The Confederate memorial in downtown Lenoir was erected in May 1910, though originally it sat at the middle of the intersection of Main Street and West Avenue. It was paid for by the local chapter of the United Daughters of the Confederacy.
No version of the Confederate flag appears on the memorial obelisk that the United Daughters of the Confederacy paid to have erected at downtown Lenoir’s main intersection in May 1910.
In many ways, it resembles a cemetery memorial. Near the top on the side facing the intersection are the letters CSA, for Confederate States of America, above a bas relief image of a cloth or shroud similar to depictions on many decorative headstones from the early 20th century, and on either side are 1861 and 1865, the short-lived nation’s year of birth and year of death.

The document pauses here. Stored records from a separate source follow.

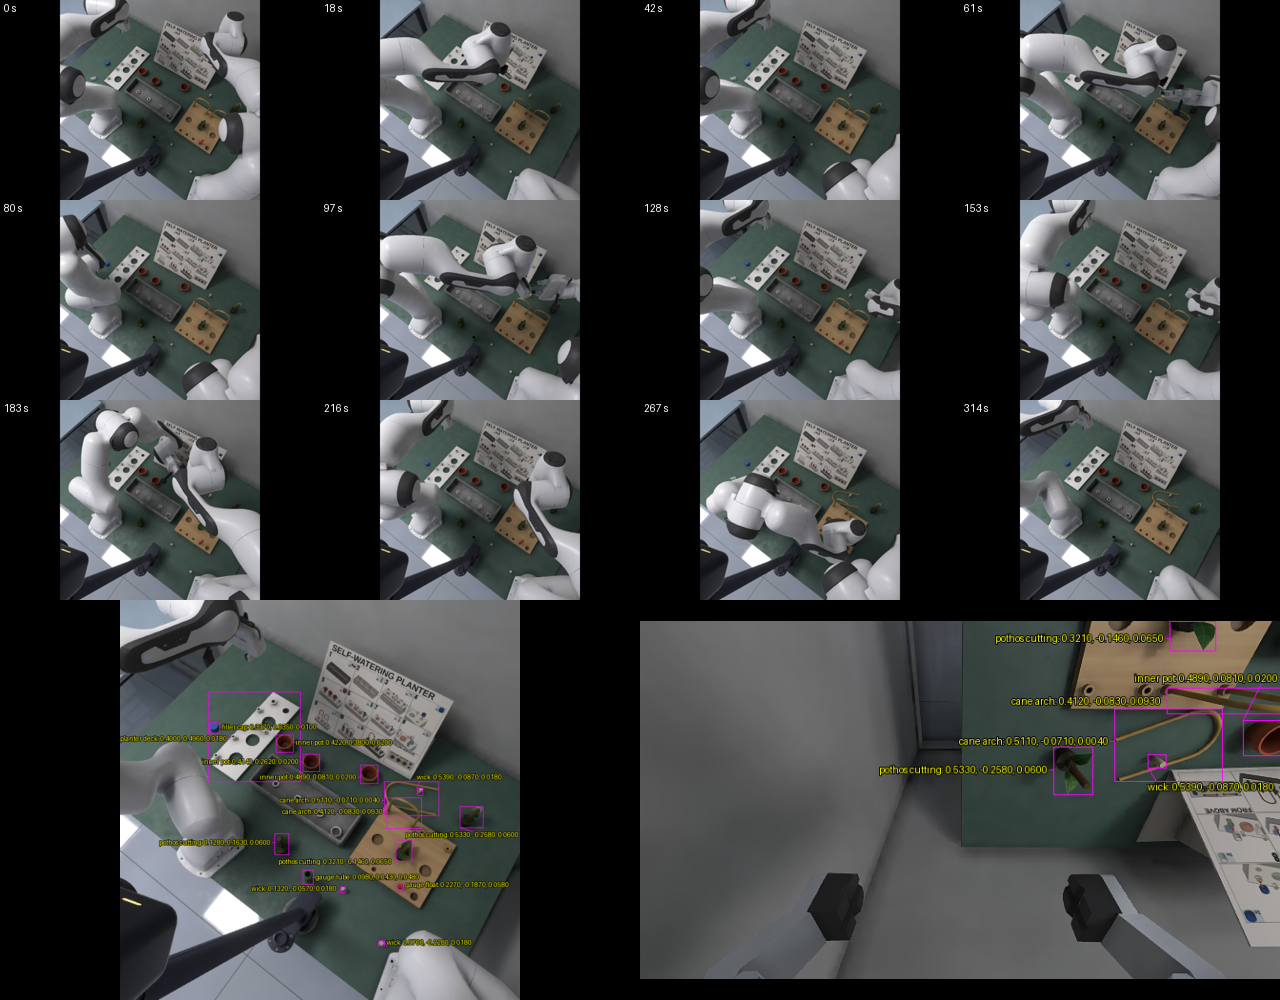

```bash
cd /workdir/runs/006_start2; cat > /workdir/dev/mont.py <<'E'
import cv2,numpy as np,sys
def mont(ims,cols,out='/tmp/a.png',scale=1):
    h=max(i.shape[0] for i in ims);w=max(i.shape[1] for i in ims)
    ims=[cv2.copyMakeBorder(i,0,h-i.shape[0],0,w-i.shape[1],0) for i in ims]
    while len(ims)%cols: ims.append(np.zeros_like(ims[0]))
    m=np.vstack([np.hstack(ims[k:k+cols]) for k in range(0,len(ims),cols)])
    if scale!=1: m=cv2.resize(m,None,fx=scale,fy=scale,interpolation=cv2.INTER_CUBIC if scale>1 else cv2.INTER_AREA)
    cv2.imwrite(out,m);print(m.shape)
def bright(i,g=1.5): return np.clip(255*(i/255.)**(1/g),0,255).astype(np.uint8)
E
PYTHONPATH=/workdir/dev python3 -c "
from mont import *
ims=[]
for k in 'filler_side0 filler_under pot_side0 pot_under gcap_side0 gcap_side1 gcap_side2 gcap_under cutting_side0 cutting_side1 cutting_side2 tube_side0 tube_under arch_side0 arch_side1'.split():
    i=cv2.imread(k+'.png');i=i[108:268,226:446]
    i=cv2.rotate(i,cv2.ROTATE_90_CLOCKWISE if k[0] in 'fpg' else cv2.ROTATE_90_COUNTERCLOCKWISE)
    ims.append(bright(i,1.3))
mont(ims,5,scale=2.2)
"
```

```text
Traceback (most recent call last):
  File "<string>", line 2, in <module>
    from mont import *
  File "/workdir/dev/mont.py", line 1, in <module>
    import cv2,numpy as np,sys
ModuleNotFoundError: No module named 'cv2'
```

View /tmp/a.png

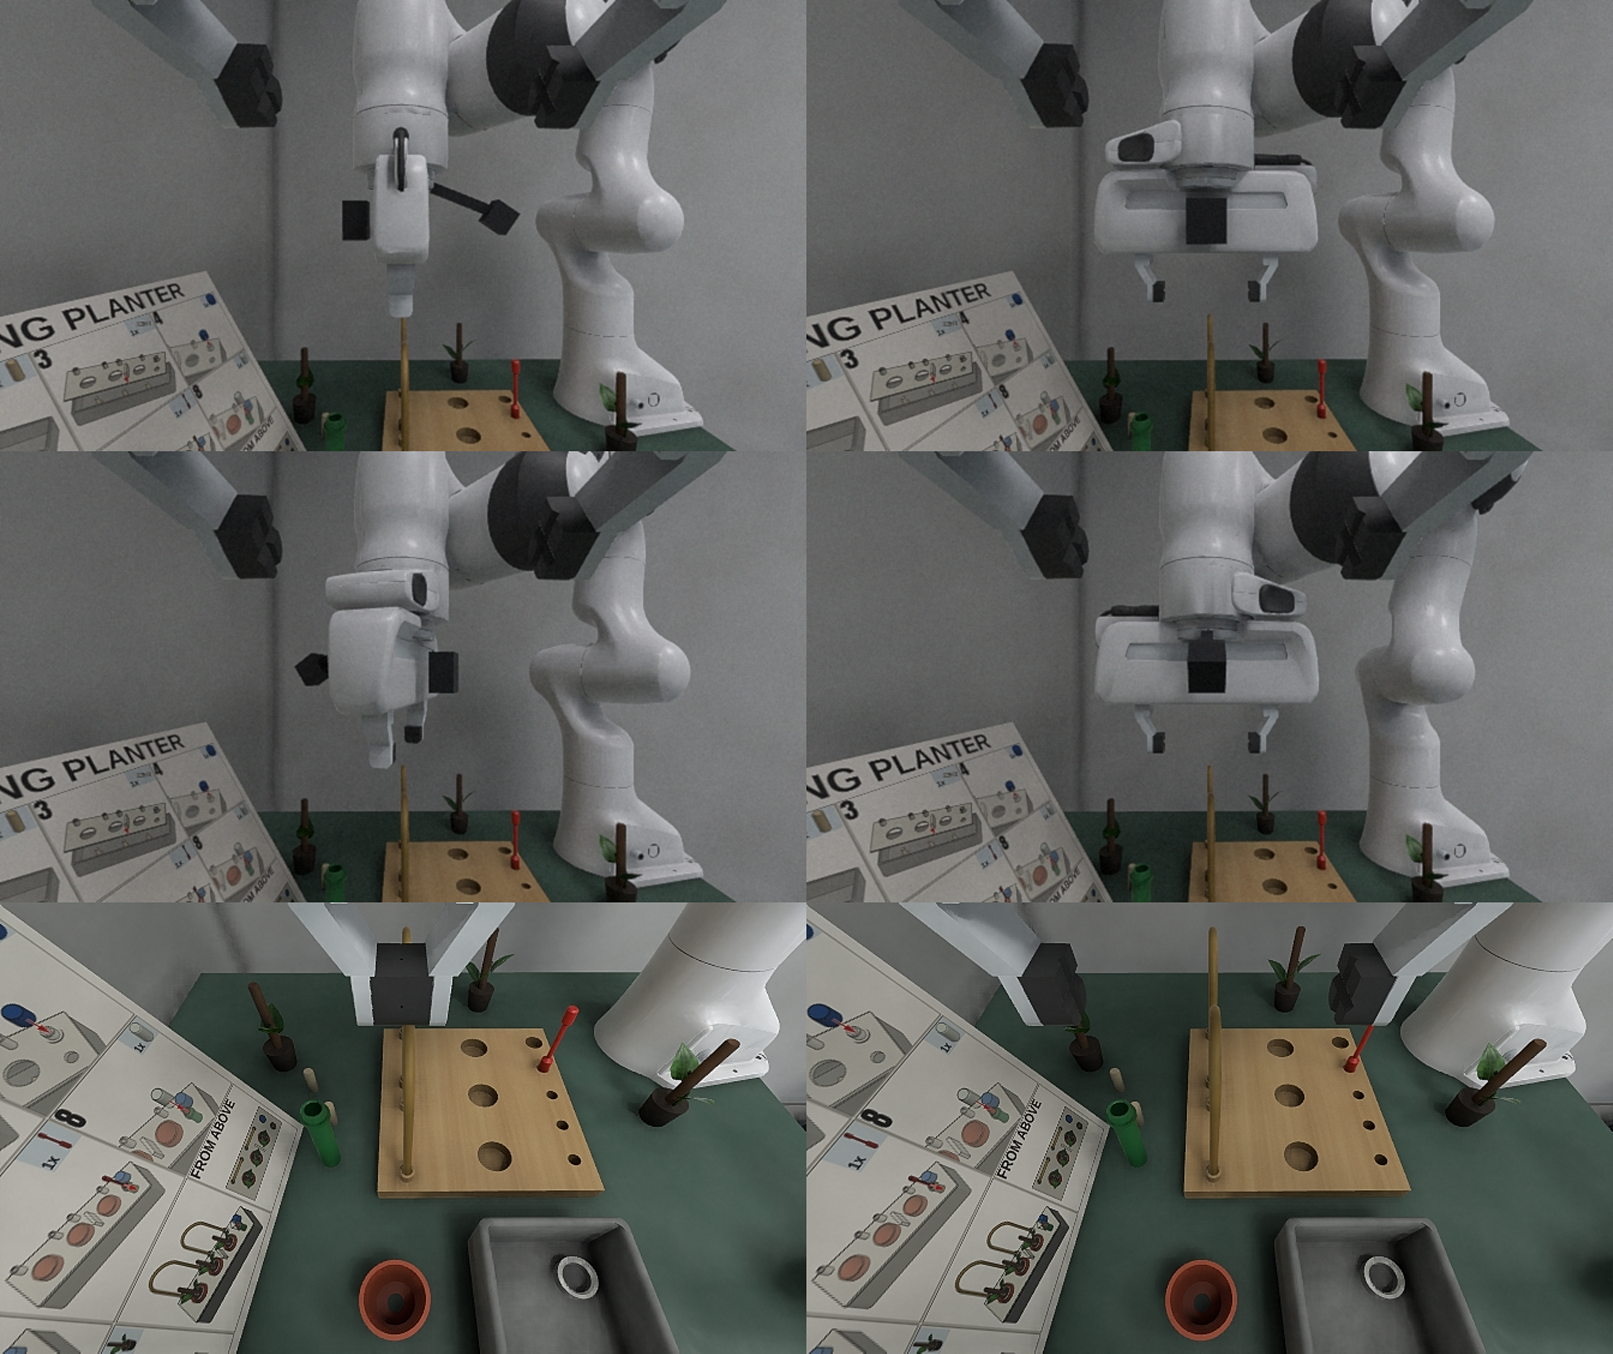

On the front of the base of the memorial are four lines from Theodore O’Hara’s poem “Bivouac of the Dead,” written in 1847 in honor of troops killed in the U.S. war with Mexico. Excerpts from that poem appear on both Union and Confederate memorials around the nation, as well as throughout Arlington National Cemetery. Below that it says, “In honor of the men who wore gray.”
On the back of the base are listed the regiments where men from Caldwell County served, and below that is “Erected by the Vance Chapter of the United Daughters of the Confederacy of Caldwell County, N.C. May 1910” — the only place where either “Confederate” or “Confederacy” appears.
The obelisk is surrounded by a flat lawn and hidden a bit from West Avenue by a row of crape myrtles. It is a small but park-like setting, quiet, spartan and even a bit funereal.
Directly south of that is Lenoir’s veterans memorial, which has a larger obelisk, an eternal flame within a sleek, dark pyramid, the flags of all services with a plaque at the base of each, the state and U.S. flags, and pavers with individual names. This corner commands attention, calling passersby to investigate, and yet it is solumn and stately. It is not just a memorial marker but a tribute to all the generations who helped ensure the survival of the United States of America.
In that context, the Confederate memorial had always struck me as a historical marker honoring the dead, not celebrating the cause for which they fought. Whatever their beliefs or motivation, these were fathers, sons, brothers and neighbors. They had lives before the battlefield, and that is the loss the monument mourns.
But on Thursday a woman from somewhere else in North Carolina — if she gave her name and where she was, it was so briefly that it never registered, but her accent was familiar — asking whether the News-Topic had reported on whether Lenoir was going to dismantle and remove what she called the city’s “Confederate statue.”
I surmised she meant that, in light of the sharp shift of attitudes against the Confederate battle flag since the shootings in Charleston, S.C., all things Confederate may be considered suspect.
I told her that no one to my knowledge had raised the suggestion, that since there is no depiction of the “Stars and Bars” on the monument I had not made a connection with the flag controversy, and that the monument is an obelisk, not a statue depicting a soldier defiantly standing ready to fight, as exist in many other towns.
She then insisted that, yes, the memorial actually is connected to the controversy “because the word Confederate is on it,” and she launched into an explanation of why, “soon,” people “all across the state” will be calling for such monuments to be removed. Without pausing, she said she would put my response “in my paper. Thank you,” and hung up.
I reeled a bit. “My paper”? Had I just been the victim of drive-by advocacy journalism? Or was she writing a research paper on the topic as an academic exercise?
I suppose I’ll find out sooner or later, Google help me.